Militärische Eroberungen beginnen heute selten mit Soldaten. Sie beginnen in Hörsälen, Stipendienprogrammen, Denkfabriken und exklusiven Netzwerken. Wer die Köpfe gewinnt, braucht später oft keine Gewalt mehr. Diese unbequeme These entwickelt der finnische Autor Olli Tammilehto am Beispiel seines Landes – und sie verdient auch in der Schweiz Aufmerksamkeit.

Finnland galt jahrzehntelang als Musterbeispiel einer klugen Neutralitätspolitik. Heute gehört das Land zur NATO und hat den USA mit einem Verteidigungsabkommen Zugang zu 15 Militärstandorten eingeräumt. Einer davon liegt in unmittelbarer Nähe zur russischen Nordflotte. Aus Sicht Moskaus wird Finnland damit zu einem vorrangigen Angriffsziel. Der Preis für mehr Sicherheit könnte paradoxerweise weniger Sicherheit sein.

Für Tammilehto ist dieser Kurs kein Zufall. Er sieht ihn als Ergebnis einer jahrzehntelangen Einbindung der politischen Führung in transatlantische Netzwerke.

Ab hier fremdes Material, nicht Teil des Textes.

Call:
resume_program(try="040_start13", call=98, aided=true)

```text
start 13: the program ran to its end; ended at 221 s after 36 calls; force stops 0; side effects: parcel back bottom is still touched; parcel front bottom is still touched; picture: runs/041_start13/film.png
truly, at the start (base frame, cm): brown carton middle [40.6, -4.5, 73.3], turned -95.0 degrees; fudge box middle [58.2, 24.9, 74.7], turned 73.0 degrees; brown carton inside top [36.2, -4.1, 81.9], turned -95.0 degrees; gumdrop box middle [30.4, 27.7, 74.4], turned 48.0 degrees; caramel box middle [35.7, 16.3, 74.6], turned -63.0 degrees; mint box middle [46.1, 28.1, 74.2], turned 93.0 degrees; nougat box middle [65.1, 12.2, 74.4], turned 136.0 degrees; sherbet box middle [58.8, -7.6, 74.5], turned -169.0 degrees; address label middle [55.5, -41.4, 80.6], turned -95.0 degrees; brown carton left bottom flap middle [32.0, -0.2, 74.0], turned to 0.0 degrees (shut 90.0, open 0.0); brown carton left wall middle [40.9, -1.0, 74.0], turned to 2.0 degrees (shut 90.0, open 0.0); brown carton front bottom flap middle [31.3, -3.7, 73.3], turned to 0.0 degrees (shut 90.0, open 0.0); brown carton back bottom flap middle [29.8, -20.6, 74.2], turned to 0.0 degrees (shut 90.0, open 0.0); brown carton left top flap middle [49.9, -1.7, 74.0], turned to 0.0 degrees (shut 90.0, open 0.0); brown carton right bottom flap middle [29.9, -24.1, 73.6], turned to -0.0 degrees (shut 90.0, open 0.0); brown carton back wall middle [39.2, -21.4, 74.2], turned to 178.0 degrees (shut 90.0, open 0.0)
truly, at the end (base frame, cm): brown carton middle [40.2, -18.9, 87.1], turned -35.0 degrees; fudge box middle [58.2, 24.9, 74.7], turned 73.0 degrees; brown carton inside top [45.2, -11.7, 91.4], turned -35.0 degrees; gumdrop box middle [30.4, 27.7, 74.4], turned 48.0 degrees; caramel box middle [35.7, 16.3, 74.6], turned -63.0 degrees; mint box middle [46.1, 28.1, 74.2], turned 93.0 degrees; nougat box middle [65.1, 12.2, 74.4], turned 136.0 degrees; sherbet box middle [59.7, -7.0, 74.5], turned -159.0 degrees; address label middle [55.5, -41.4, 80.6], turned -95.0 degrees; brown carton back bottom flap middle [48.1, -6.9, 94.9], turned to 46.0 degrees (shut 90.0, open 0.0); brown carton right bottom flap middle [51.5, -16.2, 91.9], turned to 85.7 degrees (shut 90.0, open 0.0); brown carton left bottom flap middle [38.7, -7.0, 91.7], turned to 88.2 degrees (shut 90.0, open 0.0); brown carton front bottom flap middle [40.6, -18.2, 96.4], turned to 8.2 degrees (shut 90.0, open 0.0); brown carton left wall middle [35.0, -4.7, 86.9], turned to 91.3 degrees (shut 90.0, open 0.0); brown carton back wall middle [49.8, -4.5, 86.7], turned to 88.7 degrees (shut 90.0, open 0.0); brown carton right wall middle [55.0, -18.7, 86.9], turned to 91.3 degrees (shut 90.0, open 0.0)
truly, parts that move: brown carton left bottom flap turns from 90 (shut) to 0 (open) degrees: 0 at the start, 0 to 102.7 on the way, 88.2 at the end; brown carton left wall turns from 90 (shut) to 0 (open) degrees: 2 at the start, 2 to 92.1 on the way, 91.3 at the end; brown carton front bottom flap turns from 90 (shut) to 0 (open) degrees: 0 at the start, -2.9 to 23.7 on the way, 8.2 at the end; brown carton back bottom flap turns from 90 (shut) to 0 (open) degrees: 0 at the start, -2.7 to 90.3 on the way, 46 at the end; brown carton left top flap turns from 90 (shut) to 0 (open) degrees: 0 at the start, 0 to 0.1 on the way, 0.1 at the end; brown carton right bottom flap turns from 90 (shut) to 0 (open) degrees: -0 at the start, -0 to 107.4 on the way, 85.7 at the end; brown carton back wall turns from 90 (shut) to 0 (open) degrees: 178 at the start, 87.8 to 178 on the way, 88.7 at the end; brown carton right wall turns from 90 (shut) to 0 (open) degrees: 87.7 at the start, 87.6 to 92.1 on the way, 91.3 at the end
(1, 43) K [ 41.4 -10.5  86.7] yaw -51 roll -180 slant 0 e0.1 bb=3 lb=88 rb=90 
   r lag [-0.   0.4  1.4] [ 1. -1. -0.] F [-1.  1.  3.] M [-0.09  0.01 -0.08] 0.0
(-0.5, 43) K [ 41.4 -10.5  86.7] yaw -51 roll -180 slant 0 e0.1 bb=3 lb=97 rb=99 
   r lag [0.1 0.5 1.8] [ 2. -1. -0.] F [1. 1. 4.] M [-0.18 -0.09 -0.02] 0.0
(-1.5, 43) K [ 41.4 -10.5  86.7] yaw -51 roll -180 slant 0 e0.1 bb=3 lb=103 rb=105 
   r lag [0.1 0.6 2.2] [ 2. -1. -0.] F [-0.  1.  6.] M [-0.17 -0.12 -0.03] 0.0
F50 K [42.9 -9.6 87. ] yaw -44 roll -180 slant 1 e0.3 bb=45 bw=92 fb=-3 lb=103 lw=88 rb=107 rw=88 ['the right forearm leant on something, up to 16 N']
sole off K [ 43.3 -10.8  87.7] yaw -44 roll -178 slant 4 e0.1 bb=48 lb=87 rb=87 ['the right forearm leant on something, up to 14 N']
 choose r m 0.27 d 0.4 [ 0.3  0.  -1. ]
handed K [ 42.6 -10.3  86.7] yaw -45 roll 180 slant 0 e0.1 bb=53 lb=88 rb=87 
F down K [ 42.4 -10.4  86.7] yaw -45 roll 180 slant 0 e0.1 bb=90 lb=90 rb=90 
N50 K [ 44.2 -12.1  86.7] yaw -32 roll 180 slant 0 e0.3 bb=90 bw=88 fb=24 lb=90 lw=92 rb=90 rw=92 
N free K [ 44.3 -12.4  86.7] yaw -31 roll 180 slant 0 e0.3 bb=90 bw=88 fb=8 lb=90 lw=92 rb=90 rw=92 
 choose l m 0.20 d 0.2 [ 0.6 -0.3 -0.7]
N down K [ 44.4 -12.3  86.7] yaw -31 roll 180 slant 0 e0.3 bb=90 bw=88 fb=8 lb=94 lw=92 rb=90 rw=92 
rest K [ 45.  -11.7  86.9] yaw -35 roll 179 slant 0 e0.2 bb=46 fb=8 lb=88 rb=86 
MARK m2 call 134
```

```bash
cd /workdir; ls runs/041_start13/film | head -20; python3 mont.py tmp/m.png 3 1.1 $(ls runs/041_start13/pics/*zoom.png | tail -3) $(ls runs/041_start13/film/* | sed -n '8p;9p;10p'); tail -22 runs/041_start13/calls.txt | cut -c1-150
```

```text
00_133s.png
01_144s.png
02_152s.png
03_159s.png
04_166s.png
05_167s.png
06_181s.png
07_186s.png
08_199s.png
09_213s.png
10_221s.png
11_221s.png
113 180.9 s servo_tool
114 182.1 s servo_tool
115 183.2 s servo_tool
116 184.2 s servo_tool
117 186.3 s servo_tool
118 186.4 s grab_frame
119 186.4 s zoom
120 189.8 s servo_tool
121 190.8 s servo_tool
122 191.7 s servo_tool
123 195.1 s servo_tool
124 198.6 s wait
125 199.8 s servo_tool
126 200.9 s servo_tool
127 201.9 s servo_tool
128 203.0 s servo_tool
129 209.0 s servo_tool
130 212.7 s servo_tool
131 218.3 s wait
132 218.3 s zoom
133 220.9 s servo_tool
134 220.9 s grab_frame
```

Austauschprogramme, Eliteuniversitäten, Stiftungen und Organisationen wie Atlantik-Brücke, German Marshall Fund, Fulbright oder das International Visitor Leadership Program der US-Regierung hätten über Generationen hinweg Politiker, Beamte, Wissenschaftler und Medienschaffende geprägt. Nicht durch Befehle, sondern durch gemeinsame Werte, Karrieren und persönliche Beziehungen. Wer auf diese Weise sozialisiert wird, beginnt irgendwann, amerikanische Interessen als die eigenen zu betrachten.

Als Beispiel nennt der Autor den heutigen finnischen Präsidenten Alexander Stubb. Er verbrachte prägende Ausbildungsjahre in den USA und beschreibt selbst, wie sehr ihn das amerikanische Denken beeinflusst habe. Später pflegte er Kontakte zur später enttarnten CIA-Agentin Valerie Plame und stand während des Georgienkriegs 2008 in engem Austausch mit der damaligen US-Aussenministerin Condoleezza Rice. Für Tammilehto sind dies keine Zufälle, sondern Mosaiksteine einer langfristigen Strategie.

Ob seine Schlussfolgerungen im Einzelnen überzeugen, mag jeder selbst beurteilen. Unbestritten ist jedoch, dass die Vereinigten Staaten seit Jahrzehnten erhebliche Mittel in internationale Austauschprogramme, Führungsnetzwerke und sicherheitspolitische Foren investieren. Ziel ist es, künftige Entscheidungsträger früh kennenzulernen, zu vernetzen und für gemeinsame strategische Vorstellungen zu gewinnen. Das geschieht offen, legal und meist mit grossem Erfolg.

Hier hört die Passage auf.